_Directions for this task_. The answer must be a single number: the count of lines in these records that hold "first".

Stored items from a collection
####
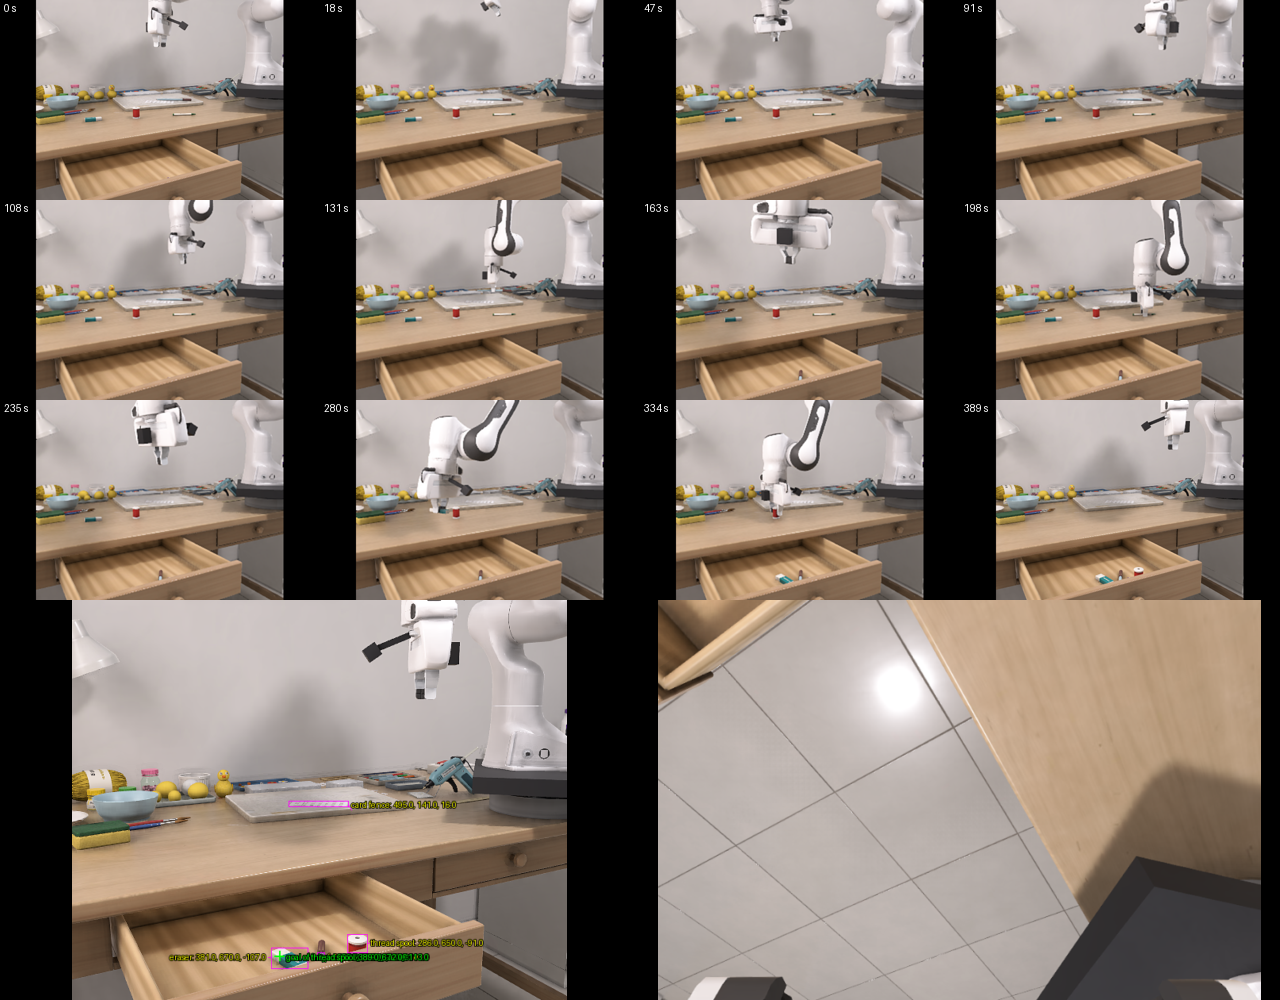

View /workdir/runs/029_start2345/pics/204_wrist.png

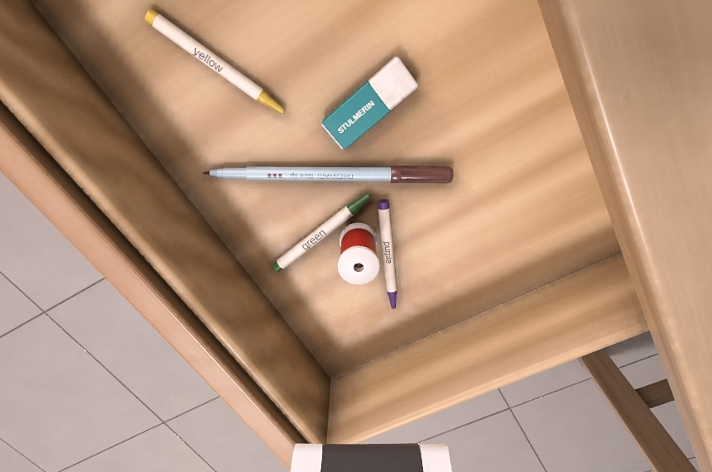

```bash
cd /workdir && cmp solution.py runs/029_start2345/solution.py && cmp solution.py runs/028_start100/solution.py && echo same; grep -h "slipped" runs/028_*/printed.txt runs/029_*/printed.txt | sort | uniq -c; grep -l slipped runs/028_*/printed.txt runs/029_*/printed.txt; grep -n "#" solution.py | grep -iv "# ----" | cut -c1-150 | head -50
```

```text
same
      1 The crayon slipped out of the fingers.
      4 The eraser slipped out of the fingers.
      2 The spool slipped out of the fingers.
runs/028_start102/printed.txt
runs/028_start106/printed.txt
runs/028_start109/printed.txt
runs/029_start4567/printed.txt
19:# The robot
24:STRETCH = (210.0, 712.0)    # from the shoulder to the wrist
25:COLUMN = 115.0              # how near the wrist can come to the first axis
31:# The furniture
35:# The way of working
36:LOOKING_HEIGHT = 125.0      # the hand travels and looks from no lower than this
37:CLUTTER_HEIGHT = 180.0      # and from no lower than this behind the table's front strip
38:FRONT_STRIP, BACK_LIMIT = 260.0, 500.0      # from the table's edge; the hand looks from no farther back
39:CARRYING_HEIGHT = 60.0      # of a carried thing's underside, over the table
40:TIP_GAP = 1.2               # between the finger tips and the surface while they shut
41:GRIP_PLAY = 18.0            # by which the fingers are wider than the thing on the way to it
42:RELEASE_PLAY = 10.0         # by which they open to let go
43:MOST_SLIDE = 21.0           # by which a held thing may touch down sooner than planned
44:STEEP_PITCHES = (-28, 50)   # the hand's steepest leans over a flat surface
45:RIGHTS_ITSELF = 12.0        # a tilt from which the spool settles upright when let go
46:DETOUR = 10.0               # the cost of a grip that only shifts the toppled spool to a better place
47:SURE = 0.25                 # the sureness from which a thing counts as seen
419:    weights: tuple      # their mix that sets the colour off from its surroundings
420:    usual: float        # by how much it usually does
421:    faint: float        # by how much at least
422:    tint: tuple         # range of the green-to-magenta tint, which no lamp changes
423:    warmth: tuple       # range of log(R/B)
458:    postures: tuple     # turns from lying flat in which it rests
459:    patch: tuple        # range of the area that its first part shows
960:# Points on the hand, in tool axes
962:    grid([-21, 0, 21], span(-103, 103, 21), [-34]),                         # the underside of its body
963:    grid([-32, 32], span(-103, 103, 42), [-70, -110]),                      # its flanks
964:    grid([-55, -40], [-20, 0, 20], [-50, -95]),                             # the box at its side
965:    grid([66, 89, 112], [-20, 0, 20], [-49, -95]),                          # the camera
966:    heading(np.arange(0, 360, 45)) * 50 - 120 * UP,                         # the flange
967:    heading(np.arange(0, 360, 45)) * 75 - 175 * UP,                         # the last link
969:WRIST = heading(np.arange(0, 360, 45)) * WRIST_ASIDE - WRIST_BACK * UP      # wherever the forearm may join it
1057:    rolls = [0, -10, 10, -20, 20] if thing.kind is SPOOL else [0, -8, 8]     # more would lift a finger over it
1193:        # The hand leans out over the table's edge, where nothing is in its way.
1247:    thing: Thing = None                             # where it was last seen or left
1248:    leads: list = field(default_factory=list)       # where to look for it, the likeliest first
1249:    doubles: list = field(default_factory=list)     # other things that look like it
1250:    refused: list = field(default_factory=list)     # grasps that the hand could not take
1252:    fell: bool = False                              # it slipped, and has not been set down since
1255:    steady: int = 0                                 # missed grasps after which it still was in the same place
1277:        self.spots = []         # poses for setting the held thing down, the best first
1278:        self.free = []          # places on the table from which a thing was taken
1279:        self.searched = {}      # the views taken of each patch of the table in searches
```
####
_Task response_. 4